Crise síria eleva para 1,19 milhão demanda por reassentamento
JOHANNA NUBLAT
SÃO PAULO, SP (FOLHAPRESS) - No próximo ano, haverá a necessidade de reassentar 1,19 milhão de refugiados pelo mundo, número 72,2% maior que três anos antes, informou a agência da ONU para refugiados (Acnur), em relatório divulgado nesta segunda-feira (13).
O crescimento da demanda se deve, em parte, à demanda por reassentamentos de pessoas que fogem da Síria, em guerra civil há cinco anos.
A agência estima que os sírios serão responsáveis, em 2017, por 40% da necessidade de vagas para reassentamento, seguidos por nacionais do Sudão (11%), do Afeganistão (10%) e da República Democrática do Congo (9%).
Os números do Acnur, no entanto, revelam um gargalo no reassentamento de refugiados que deixaram seus países e esperam, em algum país onde obtiveram asilo, uma solução definitiva em um terceiro país.
Segundo o relatório, na última década, a agência submeteu a cerca de 30 países mais de 1 milhão de pedidos de reassentamentos.

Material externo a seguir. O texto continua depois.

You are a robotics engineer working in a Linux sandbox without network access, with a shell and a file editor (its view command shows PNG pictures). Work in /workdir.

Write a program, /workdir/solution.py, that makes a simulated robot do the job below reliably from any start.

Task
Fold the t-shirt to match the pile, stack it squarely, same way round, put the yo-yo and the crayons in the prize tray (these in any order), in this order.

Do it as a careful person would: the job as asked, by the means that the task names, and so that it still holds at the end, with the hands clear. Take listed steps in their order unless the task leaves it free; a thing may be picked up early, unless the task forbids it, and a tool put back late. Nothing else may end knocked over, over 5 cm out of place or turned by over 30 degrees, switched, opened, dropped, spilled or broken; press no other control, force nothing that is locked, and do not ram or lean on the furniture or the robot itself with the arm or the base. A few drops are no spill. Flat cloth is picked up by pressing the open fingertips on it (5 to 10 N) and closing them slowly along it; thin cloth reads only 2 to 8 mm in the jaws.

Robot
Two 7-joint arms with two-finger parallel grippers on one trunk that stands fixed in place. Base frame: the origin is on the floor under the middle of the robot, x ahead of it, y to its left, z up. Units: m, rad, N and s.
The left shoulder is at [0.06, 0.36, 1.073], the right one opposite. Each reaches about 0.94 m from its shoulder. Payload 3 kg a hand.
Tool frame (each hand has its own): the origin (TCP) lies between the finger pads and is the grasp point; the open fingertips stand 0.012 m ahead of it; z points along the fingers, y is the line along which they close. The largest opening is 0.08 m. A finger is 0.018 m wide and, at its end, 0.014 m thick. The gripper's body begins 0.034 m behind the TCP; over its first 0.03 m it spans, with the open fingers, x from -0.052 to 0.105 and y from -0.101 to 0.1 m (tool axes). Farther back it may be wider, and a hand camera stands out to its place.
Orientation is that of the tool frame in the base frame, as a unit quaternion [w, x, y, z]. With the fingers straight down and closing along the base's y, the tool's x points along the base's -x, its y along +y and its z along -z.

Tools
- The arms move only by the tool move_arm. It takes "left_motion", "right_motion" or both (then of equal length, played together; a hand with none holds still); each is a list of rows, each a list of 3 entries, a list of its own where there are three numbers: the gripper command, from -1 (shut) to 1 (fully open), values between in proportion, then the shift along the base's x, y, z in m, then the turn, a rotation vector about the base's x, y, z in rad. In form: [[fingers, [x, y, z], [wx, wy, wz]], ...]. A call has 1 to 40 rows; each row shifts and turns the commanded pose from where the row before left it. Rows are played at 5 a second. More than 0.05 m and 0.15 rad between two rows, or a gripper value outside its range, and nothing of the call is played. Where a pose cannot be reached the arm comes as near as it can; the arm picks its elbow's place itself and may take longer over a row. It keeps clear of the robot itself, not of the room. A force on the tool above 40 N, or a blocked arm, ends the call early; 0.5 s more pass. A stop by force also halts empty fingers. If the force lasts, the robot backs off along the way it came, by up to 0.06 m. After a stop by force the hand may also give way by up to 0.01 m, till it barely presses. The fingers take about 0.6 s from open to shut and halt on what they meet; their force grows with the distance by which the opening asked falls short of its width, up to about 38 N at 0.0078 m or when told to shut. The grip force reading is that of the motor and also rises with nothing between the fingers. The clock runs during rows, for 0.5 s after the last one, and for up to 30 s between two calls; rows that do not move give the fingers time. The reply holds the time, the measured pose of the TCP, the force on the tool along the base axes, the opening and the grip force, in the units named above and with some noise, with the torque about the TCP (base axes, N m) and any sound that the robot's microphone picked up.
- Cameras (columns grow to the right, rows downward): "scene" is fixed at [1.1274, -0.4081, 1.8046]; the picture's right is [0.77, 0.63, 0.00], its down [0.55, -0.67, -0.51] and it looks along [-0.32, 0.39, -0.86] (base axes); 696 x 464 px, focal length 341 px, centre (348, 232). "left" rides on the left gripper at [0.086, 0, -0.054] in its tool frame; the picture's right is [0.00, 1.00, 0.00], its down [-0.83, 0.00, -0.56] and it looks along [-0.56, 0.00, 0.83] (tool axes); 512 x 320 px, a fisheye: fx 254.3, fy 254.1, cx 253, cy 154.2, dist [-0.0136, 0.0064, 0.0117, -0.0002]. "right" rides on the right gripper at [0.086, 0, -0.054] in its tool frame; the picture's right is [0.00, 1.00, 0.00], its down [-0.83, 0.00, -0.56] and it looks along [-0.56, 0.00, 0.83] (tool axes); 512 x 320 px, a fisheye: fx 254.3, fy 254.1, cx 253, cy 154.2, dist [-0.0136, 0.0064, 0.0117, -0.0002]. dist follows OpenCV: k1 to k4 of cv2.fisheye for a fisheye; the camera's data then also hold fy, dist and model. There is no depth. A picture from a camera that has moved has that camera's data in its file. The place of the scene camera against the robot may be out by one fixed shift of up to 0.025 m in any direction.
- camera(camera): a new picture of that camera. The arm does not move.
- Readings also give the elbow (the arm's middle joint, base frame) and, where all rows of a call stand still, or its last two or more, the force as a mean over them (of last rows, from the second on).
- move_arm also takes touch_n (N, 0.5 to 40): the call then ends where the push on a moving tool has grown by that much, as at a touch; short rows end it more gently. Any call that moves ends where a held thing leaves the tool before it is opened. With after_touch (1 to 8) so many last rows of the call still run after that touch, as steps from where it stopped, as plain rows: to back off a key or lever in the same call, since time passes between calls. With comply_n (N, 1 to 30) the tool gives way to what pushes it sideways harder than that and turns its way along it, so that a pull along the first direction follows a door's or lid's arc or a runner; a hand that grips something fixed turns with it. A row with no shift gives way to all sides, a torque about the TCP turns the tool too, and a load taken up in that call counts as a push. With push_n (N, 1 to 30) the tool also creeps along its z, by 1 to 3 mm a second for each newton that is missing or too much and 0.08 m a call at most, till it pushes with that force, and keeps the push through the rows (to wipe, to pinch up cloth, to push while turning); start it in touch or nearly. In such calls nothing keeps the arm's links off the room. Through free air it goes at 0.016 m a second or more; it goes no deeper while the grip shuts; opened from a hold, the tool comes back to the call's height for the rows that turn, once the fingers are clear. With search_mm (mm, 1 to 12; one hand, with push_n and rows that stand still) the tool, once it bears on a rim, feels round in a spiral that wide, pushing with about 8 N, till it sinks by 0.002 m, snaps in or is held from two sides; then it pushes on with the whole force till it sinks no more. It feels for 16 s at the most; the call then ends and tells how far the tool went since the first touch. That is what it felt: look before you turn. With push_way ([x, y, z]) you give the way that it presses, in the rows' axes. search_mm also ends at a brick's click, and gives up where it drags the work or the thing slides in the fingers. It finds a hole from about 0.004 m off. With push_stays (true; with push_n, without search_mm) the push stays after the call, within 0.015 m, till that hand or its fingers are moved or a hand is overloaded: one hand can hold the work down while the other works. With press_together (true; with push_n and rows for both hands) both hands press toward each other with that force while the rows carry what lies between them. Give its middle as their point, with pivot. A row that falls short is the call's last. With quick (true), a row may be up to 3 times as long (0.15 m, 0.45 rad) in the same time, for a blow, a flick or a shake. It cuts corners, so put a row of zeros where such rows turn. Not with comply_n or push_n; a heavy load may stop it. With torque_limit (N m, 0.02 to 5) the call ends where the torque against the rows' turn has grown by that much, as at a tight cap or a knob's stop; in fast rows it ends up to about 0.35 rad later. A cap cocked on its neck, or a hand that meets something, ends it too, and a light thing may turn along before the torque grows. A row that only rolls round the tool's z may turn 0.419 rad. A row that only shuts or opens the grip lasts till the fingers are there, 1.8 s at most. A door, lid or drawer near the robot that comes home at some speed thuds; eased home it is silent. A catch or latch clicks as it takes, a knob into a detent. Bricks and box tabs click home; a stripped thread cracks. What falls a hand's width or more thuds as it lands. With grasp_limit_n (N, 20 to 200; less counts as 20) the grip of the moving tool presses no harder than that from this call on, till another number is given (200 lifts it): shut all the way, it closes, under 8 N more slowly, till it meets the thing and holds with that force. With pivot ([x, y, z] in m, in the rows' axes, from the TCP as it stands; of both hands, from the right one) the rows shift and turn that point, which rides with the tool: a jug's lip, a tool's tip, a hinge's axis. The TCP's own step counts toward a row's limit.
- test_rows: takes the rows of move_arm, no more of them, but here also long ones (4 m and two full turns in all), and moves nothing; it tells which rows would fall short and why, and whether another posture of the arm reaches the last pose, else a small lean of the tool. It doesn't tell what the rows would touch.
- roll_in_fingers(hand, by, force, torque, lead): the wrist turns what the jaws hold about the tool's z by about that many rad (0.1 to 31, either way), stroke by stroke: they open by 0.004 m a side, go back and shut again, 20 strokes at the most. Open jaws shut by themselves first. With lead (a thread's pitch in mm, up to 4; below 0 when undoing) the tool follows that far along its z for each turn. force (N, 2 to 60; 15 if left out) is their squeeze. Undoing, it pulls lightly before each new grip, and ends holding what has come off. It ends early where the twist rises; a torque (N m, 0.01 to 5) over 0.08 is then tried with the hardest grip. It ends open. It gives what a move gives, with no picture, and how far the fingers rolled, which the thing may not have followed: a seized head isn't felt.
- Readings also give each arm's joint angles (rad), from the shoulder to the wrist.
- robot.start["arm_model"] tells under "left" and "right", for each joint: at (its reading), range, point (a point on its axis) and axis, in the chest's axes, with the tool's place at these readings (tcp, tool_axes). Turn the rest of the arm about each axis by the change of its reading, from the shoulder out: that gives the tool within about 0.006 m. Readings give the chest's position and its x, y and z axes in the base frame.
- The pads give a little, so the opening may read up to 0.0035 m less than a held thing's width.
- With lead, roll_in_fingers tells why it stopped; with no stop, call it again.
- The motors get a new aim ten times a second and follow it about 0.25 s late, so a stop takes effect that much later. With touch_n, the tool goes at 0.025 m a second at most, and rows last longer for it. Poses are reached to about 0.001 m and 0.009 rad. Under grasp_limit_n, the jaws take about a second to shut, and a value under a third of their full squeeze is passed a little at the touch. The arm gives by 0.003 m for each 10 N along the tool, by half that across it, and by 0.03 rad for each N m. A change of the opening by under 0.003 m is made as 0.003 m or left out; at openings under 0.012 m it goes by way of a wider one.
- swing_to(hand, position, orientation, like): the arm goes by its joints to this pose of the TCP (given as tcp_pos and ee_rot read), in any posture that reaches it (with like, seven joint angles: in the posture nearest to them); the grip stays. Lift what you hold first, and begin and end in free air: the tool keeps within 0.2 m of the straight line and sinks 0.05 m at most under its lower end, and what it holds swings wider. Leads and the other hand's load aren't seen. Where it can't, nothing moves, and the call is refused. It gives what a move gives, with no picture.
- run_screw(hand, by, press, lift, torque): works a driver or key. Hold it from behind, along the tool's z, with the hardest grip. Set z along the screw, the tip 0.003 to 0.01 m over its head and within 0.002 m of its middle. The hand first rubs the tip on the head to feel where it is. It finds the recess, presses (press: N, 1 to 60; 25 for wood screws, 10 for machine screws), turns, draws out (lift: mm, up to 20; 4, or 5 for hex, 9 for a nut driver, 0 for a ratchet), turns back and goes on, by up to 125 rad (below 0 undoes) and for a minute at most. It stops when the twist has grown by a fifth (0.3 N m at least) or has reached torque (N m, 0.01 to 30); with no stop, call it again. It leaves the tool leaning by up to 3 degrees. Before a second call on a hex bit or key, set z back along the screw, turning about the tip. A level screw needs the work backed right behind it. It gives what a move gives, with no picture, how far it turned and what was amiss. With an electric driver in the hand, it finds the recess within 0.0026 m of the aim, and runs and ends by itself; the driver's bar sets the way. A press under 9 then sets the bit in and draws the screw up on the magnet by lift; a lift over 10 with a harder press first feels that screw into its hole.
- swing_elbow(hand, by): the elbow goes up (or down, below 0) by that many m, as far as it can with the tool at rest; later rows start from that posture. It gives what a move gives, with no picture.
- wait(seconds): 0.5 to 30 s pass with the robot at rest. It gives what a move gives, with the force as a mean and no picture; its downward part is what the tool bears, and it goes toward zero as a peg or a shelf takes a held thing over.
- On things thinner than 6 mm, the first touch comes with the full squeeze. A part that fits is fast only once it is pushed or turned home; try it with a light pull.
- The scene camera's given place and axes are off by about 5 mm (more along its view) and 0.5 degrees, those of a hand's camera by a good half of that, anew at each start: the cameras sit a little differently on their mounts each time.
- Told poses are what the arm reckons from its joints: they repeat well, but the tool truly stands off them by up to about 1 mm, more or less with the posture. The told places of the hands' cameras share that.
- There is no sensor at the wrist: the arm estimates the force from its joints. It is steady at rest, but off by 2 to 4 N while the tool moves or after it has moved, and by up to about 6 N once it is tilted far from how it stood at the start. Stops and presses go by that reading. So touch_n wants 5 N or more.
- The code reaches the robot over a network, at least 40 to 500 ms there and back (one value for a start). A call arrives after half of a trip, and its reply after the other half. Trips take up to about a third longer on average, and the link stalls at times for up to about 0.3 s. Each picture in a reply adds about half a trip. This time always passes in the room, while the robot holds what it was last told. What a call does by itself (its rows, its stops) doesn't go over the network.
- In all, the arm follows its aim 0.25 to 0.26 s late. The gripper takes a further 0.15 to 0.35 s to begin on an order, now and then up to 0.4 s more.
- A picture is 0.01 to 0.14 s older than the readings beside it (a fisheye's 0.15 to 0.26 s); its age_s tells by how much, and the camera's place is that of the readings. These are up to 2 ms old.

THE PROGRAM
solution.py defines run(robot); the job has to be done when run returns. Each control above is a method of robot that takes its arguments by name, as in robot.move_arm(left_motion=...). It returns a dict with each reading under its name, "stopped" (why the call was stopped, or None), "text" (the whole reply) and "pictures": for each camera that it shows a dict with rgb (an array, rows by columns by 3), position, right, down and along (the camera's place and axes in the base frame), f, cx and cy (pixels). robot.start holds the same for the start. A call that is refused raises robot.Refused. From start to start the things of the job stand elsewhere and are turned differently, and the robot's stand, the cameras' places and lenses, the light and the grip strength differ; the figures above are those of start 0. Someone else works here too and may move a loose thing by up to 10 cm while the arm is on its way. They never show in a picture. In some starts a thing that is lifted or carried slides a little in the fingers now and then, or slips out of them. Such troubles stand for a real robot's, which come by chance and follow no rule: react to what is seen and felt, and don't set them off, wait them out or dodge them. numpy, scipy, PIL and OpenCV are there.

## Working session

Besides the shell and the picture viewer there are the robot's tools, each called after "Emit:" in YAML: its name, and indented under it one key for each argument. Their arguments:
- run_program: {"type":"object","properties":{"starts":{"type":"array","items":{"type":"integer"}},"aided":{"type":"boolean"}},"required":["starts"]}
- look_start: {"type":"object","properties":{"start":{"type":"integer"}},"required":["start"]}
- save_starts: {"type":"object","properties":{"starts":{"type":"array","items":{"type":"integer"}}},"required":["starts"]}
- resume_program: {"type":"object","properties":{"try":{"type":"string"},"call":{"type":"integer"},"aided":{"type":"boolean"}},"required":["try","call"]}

Em 2015, a solicitação foi recorde na década, superando 134 mil pedidos aceitos.
A maior parte desses pedidos, no ano passado, envolveu refugiados de nacionalidades síria (53,3 mil), congolesa (20,5 mil) e iraquiana (11,1 mil).
Os pedidos foram dirigidos, em sua maioria, aos Estados Unidos (82,5 mil), Canadá (22,9 mil) e Austrália (9,3 mil).
A taxa de aceitação dos pedidos de reassentamentos, no ano passado, ficou em 91,8% em média, a depender da nacionalidade.
DIREITOS HUMANOS
Teve início, nesta segunda (13), a sessão do Conselho de Direitos Humanos da ONU, em Genebra. A reunião dos países para tratar de temas como migrantes, a situação da Síria, violência contra mulheres e liberdade de expressão vai até 1º de julho.
Na abertura dos trabalhos, Zeid Ra'ad Al Hussein, alto comissário das Nações Unidas sobre o tema, denunciou um "aumento preocupante" de detenções de migrantes na Grécia e na Itália e cobrou que os países ofereçam melhores condições de alojamento para crianças que esperam o processamento dos pedidos de asilo.
"Mesmo crianças desacompanhadas frequentemente são colocadas em celas de prisões ou centros cercados com arame farpado. A detenção nunca é no melhor interesse da criança —que deve ter prioridade sobre objetivos de imigração", disse.